At first, the cars had been his primary targets. It was so satisfying to pull the trigger, hear the glass shatter, and watch the effects as the car veered, accelerated, or simply stopped, depending on whether his bullet had found a home in flesh or metal. It was not that he was a crack shot exactly, but his periods of training in Oregon, in the mosques of Dearborn, and in the encampments in upstate New York had given him a self-confidence that he had always lacked back home in Marin County, California. There, he had always been a misfit, a nerd, a weakling who had never been much good either at science or math, not to mention hopeless at sports. He stuttered, which left him off the debate team, and after he’d been routinely beaten by a parade of underclassmen at chess, he’d stopped competing at pretty much everything.
He leaned out the window. The main action lay to the east, but the west was a target-rich environment of cop cars and emergency vehicles, clustered around the Eighth Avenue intersection. He looked through his 8x-power scope and found an unmarked vehicle, overturned. A man was trying to drag another man, obviously wounded, out of the wrecked car. Alex decided that they would be good target practice and was lining up a shot when his cell phone rang.
Damn!
He lowered his sights and glanced at the caller ID: Control. He didn’t know Control’s name, but that was what they all called him, all of the brave warriors on the operation, whose names and real identities were unknown to each other and known only to him.
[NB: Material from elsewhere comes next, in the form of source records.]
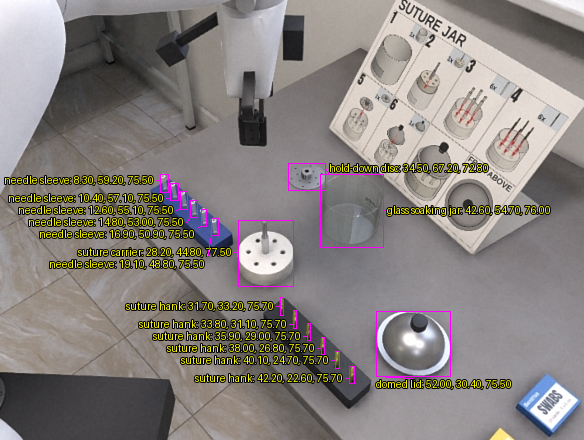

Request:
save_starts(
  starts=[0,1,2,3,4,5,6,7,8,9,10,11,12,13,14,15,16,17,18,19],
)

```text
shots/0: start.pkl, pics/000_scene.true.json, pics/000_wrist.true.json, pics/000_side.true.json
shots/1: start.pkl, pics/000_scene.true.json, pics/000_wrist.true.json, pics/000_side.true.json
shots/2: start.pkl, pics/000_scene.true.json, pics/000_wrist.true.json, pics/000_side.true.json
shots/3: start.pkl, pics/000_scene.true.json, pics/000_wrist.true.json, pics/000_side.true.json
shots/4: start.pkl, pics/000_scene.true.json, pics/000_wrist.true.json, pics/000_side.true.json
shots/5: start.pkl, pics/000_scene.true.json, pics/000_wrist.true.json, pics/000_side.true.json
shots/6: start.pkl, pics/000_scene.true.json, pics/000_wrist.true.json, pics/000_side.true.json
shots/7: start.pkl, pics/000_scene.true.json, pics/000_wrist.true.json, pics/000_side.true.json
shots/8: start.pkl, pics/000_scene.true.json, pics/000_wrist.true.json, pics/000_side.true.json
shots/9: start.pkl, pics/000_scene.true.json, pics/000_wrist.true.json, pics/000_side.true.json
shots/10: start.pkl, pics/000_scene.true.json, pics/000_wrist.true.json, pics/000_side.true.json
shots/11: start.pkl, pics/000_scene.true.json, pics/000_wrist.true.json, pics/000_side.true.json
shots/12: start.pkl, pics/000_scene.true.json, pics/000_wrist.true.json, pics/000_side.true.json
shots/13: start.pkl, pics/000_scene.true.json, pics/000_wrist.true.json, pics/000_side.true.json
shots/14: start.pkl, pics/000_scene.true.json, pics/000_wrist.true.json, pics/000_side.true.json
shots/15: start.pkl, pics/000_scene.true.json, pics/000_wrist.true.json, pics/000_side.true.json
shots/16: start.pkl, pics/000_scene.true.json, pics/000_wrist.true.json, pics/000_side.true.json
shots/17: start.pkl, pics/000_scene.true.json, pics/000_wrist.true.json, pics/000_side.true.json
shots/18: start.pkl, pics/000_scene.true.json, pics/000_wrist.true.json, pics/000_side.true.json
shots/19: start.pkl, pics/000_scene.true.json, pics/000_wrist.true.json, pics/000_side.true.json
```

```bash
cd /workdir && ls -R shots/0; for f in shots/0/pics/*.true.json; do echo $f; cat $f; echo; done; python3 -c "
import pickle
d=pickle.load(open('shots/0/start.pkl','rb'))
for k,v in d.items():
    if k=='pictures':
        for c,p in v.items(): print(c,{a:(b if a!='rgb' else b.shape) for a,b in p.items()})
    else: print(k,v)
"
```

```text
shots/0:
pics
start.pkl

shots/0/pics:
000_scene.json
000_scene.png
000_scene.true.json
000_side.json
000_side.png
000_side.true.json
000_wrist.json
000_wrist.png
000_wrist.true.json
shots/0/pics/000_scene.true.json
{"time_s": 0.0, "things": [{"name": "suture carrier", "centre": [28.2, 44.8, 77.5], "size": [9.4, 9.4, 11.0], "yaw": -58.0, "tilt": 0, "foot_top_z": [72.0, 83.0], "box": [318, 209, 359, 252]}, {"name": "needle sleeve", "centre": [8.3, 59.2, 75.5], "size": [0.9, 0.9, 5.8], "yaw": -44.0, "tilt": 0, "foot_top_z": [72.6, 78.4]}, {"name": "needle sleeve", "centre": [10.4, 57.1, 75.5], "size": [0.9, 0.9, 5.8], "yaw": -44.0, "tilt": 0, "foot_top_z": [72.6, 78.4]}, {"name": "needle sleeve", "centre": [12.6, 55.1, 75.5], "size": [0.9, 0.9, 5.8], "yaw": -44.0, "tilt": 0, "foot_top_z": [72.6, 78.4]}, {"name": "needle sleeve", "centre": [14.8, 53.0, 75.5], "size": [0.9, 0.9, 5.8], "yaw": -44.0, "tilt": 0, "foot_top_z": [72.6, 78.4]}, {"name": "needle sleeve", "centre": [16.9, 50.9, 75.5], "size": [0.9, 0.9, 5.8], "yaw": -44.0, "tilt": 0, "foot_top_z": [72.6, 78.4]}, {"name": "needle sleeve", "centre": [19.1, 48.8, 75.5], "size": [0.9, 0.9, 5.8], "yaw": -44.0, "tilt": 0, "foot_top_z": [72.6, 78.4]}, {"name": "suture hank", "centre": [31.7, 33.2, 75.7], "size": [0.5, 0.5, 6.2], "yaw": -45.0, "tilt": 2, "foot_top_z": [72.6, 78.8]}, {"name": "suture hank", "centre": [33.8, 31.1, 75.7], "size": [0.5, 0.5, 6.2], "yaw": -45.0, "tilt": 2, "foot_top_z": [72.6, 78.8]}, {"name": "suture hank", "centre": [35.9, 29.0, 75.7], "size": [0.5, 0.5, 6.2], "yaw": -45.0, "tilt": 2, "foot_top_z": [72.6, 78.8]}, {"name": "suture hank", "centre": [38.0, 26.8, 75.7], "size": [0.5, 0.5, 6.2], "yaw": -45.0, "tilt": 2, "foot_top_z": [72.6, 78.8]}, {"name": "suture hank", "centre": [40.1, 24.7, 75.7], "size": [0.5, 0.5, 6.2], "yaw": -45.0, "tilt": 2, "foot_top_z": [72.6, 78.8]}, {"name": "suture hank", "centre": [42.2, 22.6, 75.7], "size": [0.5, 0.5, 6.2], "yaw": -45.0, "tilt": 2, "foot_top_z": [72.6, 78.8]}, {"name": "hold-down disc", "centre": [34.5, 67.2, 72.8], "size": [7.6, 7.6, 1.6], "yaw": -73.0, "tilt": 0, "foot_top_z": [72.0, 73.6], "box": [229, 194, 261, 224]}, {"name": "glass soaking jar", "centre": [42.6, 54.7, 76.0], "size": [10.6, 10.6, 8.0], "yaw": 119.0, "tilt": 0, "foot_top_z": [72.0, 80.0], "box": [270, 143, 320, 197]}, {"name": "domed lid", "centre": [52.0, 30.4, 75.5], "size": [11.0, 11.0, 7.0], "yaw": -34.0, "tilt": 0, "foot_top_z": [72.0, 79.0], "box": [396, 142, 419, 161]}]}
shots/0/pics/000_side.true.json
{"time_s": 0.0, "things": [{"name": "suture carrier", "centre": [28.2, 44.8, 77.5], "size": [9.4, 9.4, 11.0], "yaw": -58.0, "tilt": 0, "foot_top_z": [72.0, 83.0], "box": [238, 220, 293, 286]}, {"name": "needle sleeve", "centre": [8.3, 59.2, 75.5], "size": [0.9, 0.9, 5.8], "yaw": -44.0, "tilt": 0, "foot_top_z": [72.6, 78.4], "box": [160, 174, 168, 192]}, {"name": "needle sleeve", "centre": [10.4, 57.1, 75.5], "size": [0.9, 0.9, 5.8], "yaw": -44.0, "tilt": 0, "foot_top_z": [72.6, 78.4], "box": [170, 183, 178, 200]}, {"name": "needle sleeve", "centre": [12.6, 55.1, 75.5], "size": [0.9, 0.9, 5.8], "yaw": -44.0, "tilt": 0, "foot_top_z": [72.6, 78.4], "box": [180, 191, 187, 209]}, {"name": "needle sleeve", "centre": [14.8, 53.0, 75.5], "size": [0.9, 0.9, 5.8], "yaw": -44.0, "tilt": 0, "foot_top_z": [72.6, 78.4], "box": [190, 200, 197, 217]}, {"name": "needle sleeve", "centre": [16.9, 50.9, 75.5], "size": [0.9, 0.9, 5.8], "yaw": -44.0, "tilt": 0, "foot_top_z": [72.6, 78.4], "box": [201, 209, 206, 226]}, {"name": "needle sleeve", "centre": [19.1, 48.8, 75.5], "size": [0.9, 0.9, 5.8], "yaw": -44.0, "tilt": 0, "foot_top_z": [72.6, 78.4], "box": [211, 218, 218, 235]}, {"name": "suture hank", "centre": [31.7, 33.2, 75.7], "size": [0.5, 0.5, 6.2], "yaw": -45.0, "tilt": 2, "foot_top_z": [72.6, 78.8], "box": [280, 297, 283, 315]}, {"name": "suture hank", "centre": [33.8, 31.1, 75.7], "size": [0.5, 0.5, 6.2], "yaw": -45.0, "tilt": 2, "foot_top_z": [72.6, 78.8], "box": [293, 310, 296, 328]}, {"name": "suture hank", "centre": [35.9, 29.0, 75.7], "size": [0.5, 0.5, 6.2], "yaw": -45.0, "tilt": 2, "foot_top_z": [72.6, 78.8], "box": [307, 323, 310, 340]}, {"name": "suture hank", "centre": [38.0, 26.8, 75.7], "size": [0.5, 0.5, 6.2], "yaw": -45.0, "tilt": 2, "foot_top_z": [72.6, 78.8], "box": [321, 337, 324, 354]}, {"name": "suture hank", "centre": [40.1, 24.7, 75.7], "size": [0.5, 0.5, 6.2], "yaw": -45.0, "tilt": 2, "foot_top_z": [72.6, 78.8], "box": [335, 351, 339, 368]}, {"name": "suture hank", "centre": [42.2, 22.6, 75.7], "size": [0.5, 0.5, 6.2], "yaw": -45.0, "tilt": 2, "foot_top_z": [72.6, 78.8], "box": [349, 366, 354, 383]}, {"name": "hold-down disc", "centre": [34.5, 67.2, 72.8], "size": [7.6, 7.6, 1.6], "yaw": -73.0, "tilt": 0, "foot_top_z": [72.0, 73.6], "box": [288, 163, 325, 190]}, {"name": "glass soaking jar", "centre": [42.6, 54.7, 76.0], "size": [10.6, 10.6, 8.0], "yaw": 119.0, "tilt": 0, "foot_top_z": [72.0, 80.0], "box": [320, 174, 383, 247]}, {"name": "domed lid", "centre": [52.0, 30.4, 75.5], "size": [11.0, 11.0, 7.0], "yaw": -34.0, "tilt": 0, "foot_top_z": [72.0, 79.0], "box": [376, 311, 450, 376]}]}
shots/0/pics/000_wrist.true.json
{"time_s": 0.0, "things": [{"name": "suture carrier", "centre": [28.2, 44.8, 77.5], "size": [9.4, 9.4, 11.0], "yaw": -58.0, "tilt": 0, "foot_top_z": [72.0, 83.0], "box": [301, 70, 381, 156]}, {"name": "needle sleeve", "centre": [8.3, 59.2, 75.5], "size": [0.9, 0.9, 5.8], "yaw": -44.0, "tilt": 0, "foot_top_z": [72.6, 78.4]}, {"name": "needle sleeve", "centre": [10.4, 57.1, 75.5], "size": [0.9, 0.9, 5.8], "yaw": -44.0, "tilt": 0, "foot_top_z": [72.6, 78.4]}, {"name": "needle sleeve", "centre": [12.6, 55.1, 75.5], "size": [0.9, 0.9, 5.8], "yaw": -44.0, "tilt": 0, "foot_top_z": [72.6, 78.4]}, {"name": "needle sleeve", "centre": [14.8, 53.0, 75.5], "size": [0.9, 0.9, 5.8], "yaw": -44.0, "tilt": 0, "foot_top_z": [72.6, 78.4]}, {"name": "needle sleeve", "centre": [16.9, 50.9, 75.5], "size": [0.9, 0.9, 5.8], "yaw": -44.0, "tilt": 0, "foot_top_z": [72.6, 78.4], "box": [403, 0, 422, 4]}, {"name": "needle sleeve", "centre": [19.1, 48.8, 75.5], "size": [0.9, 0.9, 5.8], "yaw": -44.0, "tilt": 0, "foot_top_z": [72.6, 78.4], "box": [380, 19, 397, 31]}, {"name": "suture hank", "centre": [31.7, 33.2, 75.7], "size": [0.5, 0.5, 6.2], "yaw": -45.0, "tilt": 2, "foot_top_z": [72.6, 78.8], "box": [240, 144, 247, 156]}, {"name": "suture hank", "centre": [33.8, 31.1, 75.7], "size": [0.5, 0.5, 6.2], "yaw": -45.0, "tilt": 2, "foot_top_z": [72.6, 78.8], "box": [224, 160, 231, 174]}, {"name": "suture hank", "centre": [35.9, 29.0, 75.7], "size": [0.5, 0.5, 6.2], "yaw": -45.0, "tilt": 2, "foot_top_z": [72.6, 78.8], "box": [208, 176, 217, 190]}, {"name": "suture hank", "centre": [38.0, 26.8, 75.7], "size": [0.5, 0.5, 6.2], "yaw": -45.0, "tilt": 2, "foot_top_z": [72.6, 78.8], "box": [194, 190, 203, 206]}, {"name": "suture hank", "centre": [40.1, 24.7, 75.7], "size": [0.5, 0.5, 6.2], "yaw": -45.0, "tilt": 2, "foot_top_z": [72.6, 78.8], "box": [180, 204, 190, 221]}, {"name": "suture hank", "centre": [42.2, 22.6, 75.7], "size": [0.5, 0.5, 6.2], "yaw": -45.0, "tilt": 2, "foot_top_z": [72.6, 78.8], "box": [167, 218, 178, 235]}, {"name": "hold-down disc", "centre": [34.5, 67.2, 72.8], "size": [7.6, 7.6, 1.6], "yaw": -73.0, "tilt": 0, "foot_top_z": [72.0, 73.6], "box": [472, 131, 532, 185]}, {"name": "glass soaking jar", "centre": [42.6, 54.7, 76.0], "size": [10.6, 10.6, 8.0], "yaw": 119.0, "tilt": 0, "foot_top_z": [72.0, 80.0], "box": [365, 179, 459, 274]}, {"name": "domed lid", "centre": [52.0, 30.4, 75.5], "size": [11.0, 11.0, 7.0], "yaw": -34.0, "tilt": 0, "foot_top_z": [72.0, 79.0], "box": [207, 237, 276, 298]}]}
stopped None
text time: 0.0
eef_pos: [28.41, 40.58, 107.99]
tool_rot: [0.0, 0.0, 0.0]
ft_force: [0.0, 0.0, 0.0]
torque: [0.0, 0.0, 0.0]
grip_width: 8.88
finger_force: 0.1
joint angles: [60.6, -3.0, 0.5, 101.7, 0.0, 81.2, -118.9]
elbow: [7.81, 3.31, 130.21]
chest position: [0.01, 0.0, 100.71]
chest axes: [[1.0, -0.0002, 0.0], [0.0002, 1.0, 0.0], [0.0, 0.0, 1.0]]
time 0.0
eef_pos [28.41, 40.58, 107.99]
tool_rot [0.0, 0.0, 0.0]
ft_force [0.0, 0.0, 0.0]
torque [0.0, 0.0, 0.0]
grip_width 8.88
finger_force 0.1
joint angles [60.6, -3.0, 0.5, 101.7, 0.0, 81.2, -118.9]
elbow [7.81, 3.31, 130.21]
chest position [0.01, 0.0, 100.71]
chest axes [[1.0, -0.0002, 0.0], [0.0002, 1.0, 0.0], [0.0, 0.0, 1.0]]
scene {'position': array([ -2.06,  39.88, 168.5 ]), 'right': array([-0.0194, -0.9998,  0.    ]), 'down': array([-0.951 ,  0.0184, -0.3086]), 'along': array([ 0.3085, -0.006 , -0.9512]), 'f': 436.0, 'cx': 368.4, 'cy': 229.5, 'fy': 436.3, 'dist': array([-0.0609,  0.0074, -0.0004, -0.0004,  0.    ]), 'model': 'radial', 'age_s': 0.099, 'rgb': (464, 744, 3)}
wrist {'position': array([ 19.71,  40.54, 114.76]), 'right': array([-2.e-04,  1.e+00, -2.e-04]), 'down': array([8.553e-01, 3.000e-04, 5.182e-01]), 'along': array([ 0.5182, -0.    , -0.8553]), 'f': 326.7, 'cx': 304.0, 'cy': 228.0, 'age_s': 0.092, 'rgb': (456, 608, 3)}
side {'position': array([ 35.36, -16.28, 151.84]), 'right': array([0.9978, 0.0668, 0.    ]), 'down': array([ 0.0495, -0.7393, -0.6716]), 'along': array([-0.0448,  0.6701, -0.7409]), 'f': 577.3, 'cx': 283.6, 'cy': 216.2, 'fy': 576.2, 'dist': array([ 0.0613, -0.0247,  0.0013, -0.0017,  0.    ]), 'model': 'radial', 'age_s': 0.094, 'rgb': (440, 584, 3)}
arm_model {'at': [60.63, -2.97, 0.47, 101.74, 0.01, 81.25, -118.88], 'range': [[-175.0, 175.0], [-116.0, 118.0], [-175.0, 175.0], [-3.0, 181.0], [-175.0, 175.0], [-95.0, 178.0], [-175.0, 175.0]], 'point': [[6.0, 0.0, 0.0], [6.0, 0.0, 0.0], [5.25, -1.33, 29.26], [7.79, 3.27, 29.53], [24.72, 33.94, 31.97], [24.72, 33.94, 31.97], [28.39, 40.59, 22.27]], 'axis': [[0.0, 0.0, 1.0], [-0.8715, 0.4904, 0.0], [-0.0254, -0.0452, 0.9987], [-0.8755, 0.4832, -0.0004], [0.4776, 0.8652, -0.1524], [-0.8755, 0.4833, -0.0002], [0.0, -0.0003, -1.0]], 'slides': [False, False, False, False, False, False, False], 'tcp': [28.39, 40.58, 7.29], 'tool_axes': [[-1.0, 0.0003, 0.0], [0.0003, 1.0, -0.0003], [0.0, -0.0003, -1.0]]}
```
Control was as close as he ever hoped to get to God in this life.
“Tammy.” That was his code name, for Mount Tamalpais, the sleeping Indian maiden turned into a mountain that dominated Marin County, across the Golden Gate from San Francisco. It was a girl’s name, and he resented it a little, but he was not about to let on about that now. Not in the middle of the most glorious moments of his life.
“Where are you?” The man had a slight foreign accent, although being a Californian, almost everybody sounded foreign to Alex.
“Base One,” he replied. “Neuer Sieg.” He liked to show off his knowledge of German, because he thought it made him sound more threatening; even if the grammar and the cases more often than not defeated him.
“Good. Hold in place, but get ready to fall back, to the east. A great vision of glory awaits you.”